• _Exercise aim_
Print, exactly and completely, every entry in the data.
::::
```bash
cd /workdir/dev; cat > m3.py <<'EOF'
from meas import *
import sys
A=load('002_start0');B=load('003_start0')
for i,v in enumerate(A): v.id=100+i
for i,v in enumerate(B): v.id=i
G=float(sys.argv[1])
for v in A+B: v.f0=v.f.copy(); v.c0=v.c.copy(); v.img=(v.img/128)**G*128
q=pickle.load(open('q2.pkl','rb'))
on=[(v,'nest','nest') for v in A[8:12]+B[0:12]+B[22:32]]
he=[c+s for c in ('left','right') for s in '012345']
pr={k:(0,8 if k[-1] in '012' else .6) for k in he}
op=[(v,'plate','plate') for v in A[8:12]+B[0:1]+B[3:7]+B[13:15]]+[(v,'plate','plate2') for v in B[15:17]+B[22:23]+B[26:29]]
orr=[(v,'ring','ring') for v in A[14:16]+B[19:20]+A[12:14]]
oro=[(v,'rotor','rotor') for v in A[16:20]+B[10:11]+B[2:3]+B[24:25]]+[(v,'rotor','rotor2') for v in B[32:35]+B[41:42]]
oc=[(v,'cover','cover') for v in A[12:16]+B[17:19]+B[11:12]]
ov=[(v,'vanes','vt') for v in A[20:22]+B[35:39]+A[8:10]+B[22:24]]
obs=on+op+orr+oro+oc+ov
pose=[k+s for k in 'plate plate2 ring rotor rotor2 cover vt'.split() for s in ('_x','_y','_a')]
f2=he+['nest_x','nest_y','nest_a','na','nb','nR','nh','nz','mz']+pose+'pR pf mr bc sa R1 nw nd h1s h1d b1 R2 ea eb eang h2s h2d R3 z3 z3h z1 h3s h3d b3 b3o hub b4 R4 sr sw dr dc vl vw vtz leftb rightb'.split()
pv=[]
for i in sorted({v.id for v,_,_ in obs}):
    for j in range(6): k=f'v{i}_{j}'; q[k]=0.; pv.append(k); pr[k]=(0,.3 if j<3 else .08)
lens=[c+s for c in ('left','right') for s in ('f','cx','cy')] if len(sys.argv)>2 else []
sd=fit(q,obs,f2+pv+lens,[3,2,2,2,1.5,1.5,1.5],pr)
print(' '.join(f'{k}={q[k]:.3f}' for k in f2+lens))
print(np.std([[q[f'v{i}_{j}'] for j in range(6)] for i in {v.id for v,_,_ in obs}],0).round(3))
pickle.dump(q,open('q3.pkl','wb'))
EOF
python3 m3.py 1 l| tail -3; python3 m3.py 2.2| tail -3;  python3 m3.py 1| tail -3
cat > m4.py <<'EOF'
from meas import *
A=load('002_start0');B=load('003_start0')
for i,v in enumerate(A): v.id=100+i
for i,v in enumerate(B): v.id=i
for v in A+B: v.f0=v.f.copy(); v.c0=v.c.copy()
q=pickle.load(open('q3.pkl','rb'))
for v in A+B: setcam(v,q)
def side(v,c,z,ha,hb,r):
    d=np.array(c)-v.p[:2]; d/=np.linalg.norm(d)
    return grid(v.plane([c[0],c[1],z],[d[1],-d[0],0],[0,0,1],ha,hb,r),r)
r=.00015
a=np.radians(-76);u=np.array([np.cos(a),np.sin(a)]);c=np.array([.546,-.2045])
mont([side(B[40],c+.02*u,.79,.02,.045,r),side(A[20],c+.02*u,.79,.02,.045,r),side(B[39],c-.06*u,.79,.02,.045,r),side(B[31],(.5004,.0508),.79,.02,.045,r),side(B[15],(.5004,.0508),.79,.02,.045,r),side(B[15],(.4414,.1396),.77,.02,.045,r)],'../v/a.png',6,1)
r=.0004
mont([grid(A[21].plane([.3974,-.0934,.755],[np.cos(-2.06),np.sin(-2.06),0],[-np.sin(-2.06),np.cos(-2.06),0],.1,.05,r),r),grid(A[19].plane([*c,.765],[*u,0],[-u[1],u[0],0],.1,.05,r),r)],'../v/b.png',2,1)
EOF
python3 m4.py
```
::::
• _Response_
```bash
cd /workdir/dev; cat > m3.py <<'EOF'
from meas import *
import sys
A=load('002_start0');B=load('003_start0')
for i,v in enumerate(A): v.id=100+i
for i,v in enumerate(B): v.id=i
G=float(sys.argv[1])
for v in A+B: v.f0=v.f.copy(); v.c0=v.c.copy(); v.img=(v.img/128)**G*128
q=pickle.load(open('q2.pkl','rb'))
on=[(v,'nest','nest') for v in A[8:12]+B[0:12]+B[22:32]]
he=[c+s for c in ('left','right') for s in '012345']
pr={k:(0,8 if k[-1] in '012' else .6) for k in he}
op=[(v,'plate','plate') for v in A[8:12]+B[0:1]+B[3:7]+B[13:15]]+[(v,'plate','plate2') for v in B[15:17]+B[22:23]+B[26:29]]
orr=[(v,'ring','ring') for v in A[14:16]+B[19:20]+A[12:14]]
oro=[(v,'rotor','rotor') for v in A[16:20]+B[10:11]+B[2:3]+B[24:25]]+[(v,'rotor','rotor2') for v in B[32:35]+B[41:42]]
oc=[(v,'cover','cover') for v in A[12:16]+B[17:19]+B[11:12]]
ov=[(v,'vanes','vt') for v in A[20:22]+B[35:39]+A[8:10]+B[22:24]]
obs=on+op+orr+oro+oc+ov
pose=[k+s for k in 'plate plate2 ring rotor rotor2 cover vt'.split() for s in ('_x','_y','_a')]
f2=he+['nest_x','nest_y','nest_a','na','nb','nR','nh','nz','mz']+pose+'pR pf mr bc sa R1 nw nd h1s h1d b1 R2 ea eb eang h2s h2d R3 z3 z3h z1 h3s h3d b3 b3o hub b4 R4 sr sw dr dc vl vw vtz leftb rightb'.split()
pv=[]
for i in sorted({v.id for v,_,_ in obs}):
    for j in range(6): k=f'v{i}_{j}'; q[k]=0.; pv.append(k); pr[k]=(0,.3 if j<3 else .08)
lens=[c+s for c in ('left','right') for s in ('f','cx','cy')] if len(sys.argv)>2 else []
sd=fit(q,obs,f2+pv+lens,[3,2,2,2,1.5,1.5,1.5],pr)
print(' '.join(f'{k}={q[k]:.3f}' for k in f2+lens))
print(np.std([[q[f'v{i}_{j}'] for j in range(6)] for i in {v.id for v,_,_ in obs}],0).round(3))
pickle.dump(q,open('q3.pkl','wb'))
EOF
python3 m3.py 1 l| tail -3; python3 m3.py 2.2| tail -3;  python3 m3.py 1| tail -3
cat > m4.py <<'EOF'
from meas import *
A=load('002_start0');B=load('003_start0')
for i,v in enumerate(A): v.id=100+i
for i,v in enumerate(B): v.id=i
for v in A+B: v.f0=v.f.copy(); v.c0=v.c.copy()
q=pickle.load(open('q3.pkl','rb'))
for v in A+B: setcam(v,q)
def side(v,c,z,ha,hb,r):
    d=np.array(c)-v.p[:2]; d/=np.linalg.norm(d)
    return grid(v.plane([c[0],c[1],z],[d[1],-d[0],0],[0,0,1],ha,hb,r),r)
r=.00015
a=np.radians(-76);u=np.array([np.cos(a),np.sin(a)]);c=np.array([.546,-.2045])
mont([side(B[40],c+.02*u,.79,.02,.045,r),side(A[20],c+.02*u,.79,.02,.045,r),side(B[39],c-.06*u,.79,.02,.045,r),side(B[31],(.5004,.0508),.79,.02,.045,r),side(B[15],(.5004,.0508),.79,.02,.045,r),side(B[15],(.4414,.1396),.77,.02,.045,r)],'../v/a.png',6,1)
r=.0004
mont([grid(A[21].plane([.3974,-.0934,.755],[np.cos(-2.06),np.sin(-2.06),0],[-np.sin(-2.06),np.cos(-2.06),0],.1,.05,r),r),grid(A[19].plane([*c,.765],[*u,0],[-u[1],u[0],0],.1,.05,r),r)],'../v/b.png',2,1)
EOF
python3 m4.py
```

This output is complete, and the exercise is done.